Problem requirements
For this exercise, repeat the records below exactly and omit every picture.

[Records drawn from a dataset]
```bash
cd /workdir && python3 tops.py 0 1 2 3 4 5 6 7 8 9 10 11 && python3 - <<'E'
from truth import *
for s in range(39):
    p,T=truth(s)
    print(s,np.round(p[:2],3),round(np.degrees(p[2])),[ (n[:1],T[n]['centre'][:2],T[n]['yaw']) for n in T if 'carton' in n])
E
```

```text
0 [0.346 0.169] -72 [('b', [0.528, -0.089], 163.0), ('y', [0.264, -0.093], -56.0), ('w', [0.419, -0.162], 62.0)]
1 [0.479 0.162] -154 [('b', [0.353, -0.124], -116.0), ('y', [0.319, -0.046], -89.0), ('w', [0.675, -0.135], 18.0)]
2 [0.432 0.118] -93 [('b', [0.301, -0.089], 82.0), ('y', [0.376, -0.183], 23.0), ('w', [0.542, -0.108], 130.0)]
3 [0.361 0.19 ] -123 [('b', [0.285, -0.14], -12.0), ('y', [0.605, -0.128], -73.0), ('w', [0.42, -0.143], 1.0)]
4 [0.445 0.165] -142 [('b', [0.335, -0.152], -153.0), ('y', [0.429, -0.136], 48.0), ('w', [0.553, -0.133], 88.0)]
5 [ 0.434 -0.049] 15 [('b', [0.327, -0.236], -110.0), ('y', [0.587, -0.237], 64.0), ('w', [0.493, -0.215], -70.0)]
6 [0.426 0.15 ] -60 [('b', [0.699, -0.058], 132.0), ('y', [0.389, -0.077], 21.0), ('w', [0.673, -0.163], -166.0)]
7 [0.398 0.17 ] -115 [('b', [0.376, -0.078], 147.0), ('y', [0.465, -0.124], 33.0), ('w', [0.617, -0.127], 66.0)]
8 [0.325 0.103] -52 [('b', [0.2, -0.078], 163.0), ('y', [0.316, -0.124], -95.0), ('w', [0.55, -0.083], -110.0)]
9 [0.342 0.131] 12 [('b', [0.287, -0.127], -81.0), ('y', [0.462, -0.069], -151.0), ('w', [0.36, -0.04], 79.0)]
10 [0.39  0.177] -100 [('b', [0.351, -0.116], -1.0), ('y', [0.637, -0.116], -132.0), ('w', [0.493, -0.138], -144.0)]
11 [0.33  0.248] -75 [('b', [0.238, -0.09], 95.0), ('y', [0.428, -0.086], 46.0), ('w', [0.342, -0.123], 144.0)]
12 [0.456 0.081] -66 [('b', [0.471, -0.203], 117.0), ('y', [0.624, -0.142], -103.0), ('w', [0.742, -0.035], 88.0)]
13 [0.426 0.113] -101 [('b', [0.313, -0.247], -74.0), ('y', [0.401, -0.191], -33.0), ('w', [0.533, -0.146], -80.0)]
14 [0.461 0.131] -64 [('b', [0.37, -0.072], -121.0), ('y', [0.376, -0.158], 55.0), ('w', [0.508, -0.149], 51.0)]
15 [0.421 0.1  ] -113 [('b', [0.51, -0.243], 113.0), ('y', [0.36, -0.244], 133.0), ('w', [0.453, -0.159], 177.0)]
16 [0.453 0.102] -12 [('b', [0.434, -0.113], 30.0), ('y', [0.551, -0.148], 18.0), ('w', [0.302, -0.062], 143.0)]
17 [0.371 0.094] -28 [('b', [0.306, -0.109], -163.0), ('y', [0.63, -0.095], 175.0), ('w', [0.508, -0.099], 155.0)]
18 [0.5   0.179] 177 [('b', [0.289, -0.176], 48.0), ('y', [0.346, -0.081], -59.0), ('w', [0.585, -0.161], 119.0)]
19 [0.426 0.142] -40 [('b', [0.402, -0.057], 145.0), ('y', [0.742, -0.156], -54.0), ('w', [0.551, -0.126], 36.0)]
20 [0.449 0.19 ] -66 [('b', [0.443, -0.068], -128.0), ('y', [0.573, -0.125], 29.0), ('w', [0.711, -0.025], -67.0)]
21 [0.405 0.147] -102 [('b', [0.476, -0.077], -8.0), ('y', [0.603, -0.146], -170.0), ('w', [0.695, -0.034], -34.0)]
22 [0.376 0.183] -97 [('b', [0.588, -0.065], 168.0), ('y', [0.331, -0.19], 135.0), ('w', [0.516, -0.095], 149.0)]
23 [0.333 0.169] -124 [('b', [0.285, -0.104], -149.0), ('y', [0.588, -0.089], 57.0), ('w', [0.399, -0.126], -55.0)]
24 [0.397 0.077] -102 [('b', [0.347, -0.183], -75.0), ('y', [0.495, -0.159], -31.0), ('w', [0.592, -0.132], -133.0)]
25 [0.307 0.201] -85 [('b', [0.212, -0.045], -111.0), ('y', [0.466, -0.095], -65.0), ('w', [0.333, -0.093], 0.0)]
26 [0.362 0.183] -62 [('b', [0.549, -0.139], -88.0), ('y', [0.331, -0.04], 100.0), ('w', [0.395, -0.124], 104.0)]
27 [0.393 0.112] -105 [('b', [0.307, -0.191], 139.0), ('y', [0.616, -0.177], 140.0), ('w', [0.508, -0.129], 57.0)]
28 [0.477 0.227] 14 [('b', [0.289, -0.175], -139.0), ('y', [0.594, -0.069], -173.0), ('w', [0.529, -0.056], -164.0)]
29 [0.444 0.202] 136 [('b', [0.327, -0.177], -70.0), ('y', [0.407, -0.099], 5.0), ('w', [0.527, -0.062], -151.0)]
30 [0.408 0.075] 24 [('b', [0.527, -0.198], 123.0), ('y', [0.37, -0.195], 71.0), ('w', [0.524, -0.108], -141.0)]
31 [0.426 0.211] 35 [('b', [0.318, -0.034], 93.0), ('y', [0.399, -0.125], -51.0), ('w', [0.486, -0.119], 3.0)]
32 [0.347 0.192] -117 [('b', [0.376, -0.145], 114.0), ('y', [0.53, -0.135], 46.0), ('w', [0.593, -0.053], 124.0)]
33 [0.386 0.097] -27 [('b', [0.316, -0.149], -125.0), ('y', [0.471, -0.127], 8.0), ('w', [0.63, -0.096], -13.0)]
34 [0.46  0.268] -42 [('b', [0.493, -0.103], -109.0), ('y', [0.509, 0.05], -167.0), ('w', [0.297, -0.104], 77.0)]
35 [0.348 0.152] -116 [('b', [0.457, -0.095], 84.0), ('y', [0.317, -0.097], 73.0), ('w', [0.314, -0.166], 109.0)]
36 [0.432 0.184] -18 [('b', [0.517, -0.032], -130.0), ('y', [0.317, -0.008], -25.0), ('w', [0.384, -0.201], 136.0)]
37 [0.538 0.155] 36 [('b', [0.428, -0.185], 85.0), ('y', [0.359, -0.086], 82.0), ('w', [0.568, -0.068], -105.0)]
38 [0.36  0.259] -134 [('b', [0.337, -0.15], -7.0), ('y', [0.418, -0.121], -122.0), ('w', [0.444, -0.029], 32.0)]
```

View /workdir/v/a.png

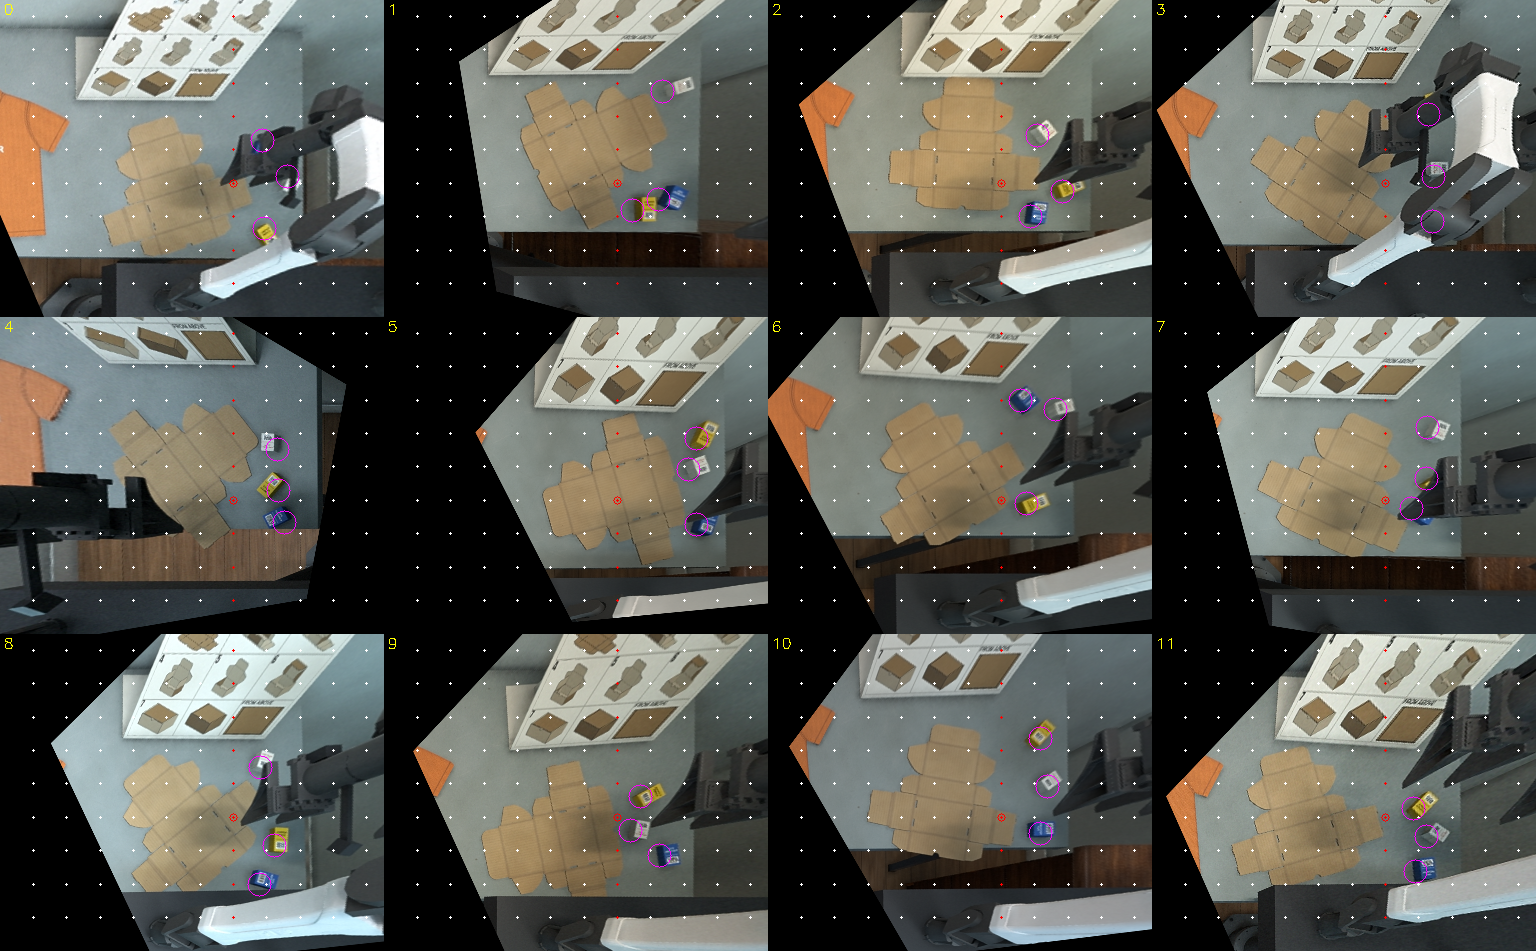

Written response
```bash
cd /workdir && python3 tops.py 0 1 2 3 4 5 6 7 8 9 10 11 && python3 - <<'E'
from truth import *
for s in range(39):
    p,T=truth(s)
    print(s,np.round(p[:2],3),round(np.degrees(p[2])),[ (n[:1],T[n]['centre'][:2],T[n]['yaw']) for n in T if 'carton' in n])
E
```

```text
0 [0.346 0.169] -72 [('b', [0.528, -0.089], 163.0), ('y', [0.264, -0.093], -56.0), ('w', [0.419, -0.162], 62.0)]
1 [0.479 0.162] -154 [('b', [0.353, -0.124], -116.0), ('y', [0.319, -0.046], -89.0), ('w', [0.675, -0.135], 18.0)]
2 [0.432 0.118] -93 [('b', [0.301, -0.089], 82.0), ('y', [0.376, -0.183], 23.0), ('w', [0.542, -0.108], 130.0)]
3 [0.361 0.19 ] -123 [('b', [0.285, -0.14], -12.0), ('y', [0.605, -0.128], -73.0), ('w', [0.42, -0.143], 1.0)]
4 [0.445 0.165] -142 [('b', [0.335, -0.152], -153.0), ('y', [0.429, -0.136], 48.0), ('w', [0.553, -0.133], 88.0)]
5 [ 0.434 -0.049] 15 [('b', [0.327, -0.236], -110.0), ('y', [0.587, -0.237], 64.0), ('w', [0.493, -0.215], -70.0)]
6 [0.426 0.15 ] -60 [('b', [0.699, -0.058], 132.0), ('y', [0.389, -0.077], 21.0), ('w', [0.673, -0.163], -166.0)]
7 [0.398 0.17 ] -115 [('b', [0.376, -0.078], 147.0), ('y', [0.465, -0.124], 33.0), ('w', [0.617, -0.127], 66.0)]
8 [0.325 0.103] -52 [('b', [0.2, -0.078], 163.0), ('y', [0.316, -0.124], -95.0), ('w', [0.55, -0.083], -110.0)]
9 [0.342 0.131] 12 [('b', [0.287, -0.127], -81.0), ('y', [0.462, -0.069], -151.0), ('w', [0.36, -0.04], 79.0)]
10 [0.39  0.177] -100 [('b', [0.351, -0.116], -1.0), ('y', [0.637, -0.116], -132.0), ('w', [0.493, -0.138], -144.0)]
11 [0.33  0.248] -75 [('b', [0.238, -0.09], 95.0), ('y', [0.428, -0.086], 46.0), ('w', [0.342, -0.123], 144.0)]
12 [0.456 0.081] -66 [('b', [0.471, -0.203], 117.0), ('y', [0.624, -0.142], -103.0), ('w', [0.742, -0.035], 88.0)]
13 [0.426 0.113] -101 [('b', [0.313, -0.247], -74.0), ('y', [0.401, -0.191], -33.0), ('w', [0.533, -0.146], -80.0)]
14 [0.461 0.131] -64 [('b', [0.37, -0.072], -121.0), ('y', [0.376, -0.158], 55.0), ('w', [0.508, -0.149], 51.0)]
15 [0.421 0.1  ] -113 [('b', [0.51, -0.243], 113.0), ('y', [0.36, -0.244], 133.0), ('w', [0.453, -0.159], 177.0)]
16 [0.453 0.102] -12 [('b', [0.434, -0.113], 30.0), ('y', [0.551, -0.148], 18.0), ('w', [0.302, -0.062], 143.0)]
17 [0.371 0.094] -28 [('b', [0.306, -0.109], -163.0), ('y', [0.63, -0.095], 175.0), ('w', [0.508, -0.099], 155.0)]
18 [0.5   0.179] 177 [('b', [0.289, -0.176], 48.0), ('y', [0.346, -0.081], -59.0), ('w', [0.585, -0.161], 119.0)]
19 [0.426 0.142] -40 [('b', [0.402, -0.057], 145.0), ('y', [0.742, -0.156], -54.0), ('w', [0.551, -0.126], 36.0)]
20 [0.449 0.19 ] -66 [('b', [0.443, -0.068], -128.0), ('y', [0.573, -0.125], 29.0), ('w', [0.711, -0.025], -67.0)]
21 [0.405 0.147] -102 [('b', [0.476, -0.077], -8.0), ('y', [0.603, -0.146], -170.0), ('w', [0.695, -0.034], -34.0)]
22 [0.376 0.183] -97 [('b', [0.588, -0.065], 168.0), ('y', [0.331, -0.19], 135.0), ('w', [0.516, -0.095], 149.0)]
23 [0.333 0.169] -124 [('b', [0.285, -0.104], -149.0), ('y', [0.588, -0.089], 57.0), ('w', [0.399, -0.126], -55.0)]
24 [0.397 0.077] -102 [('b', [0.347, -0.183], -75.0), ('y', [0.495, -0.159], -31.0), ('w', [0.592, -0.132], -133.0)]
25 [0.307 0.201] -85 [('b', [0.212, -0.045], -111.0), ('y', [0.466, -0.095], -65.0), ('w', [0.333, -0.093], 0.0)]
26 [0.362 0.183] -62 [('b', [0.549, -0.139], -88.0), ('y', [0.331, -0.04], 100.0), ('w', [0.395, -0.124], 104.0)]
27 [0.393 0.112] -105 [('b', [0.307, -0.191], 139.0), ('y', [0.616, -0.177], 140.0), ('w', [0.508, -0.129], 57.0)]
28 [0.477 0.227] 14 [('b', [0.289, -0.175], -139.0), ('y', [0.594, -0.069], -173.0), ('w', [0.529, -0.056], -164.0)]
29 [0.444 0.202] 136 [('b', [0.327, -0.177], -70.0), ('y', [0.407, -0.099], 5.0), ('w', [0.527, -0.062], -151.0)]
30 [0.408 0.075] 24 [('b', [0.527, -0.198], 123.0), ('y', [0.37, -0.195], 71.0), ('w', [0.524, -0.108], -141.0)]
31 [0.426 0.211] 35 [('b', [0.318, -0.034], 93.0), ('y', [0.399, -0.125], -51.0), ('w', [0.486, -0.119], 3.0)]
32 [0.347 0.192] -117 [('b', [0.376, -0.145], 114.0), ('y', [0.53, -0.135], 46.0), ('w', [0.593, -0.053], 124.0)]
33 [0.386 0.097] -27 [('b', [0.316, -0.149], -125.0), ('y', [0.471, -0.127], 8.0), ('w', [0.63, -0.096], -13.0)]
34 [0.46  0.268] -42 [('b', [0.493, -0.103], -109.0), ('y', [0.509, 0.05], -167.0), ('w', [0.297, -0.104], 77.0)]
35 [0.348 0.152] -116 [('b', [0.457, -0.095], 84.0), ('y', [0.317, -0.097], 73.0), ('w', [0.314, -0.166], 109.0)]
36 [0.432 0.184] -18 [('b', [0.517, -0.032], -130.0), ('y', [0.317, -0.008], -25.0), ('w', [0.384, -0.201], 136.0)]
37 [0.538 0.155] 36 [('b', [0.428, -0.185], 85.0), ('y', [0.359, -0.086], 82.0), ('w', [0.568, -0.068], -105.0)]
38 [0.36  0.259] -134 [('b', [0.337, -0.15], -7.0), ('y', [0.418, -0.121], -122.0), ('w', [0.444, -0.029], 32.0)]
```

View /workdir/v/a.png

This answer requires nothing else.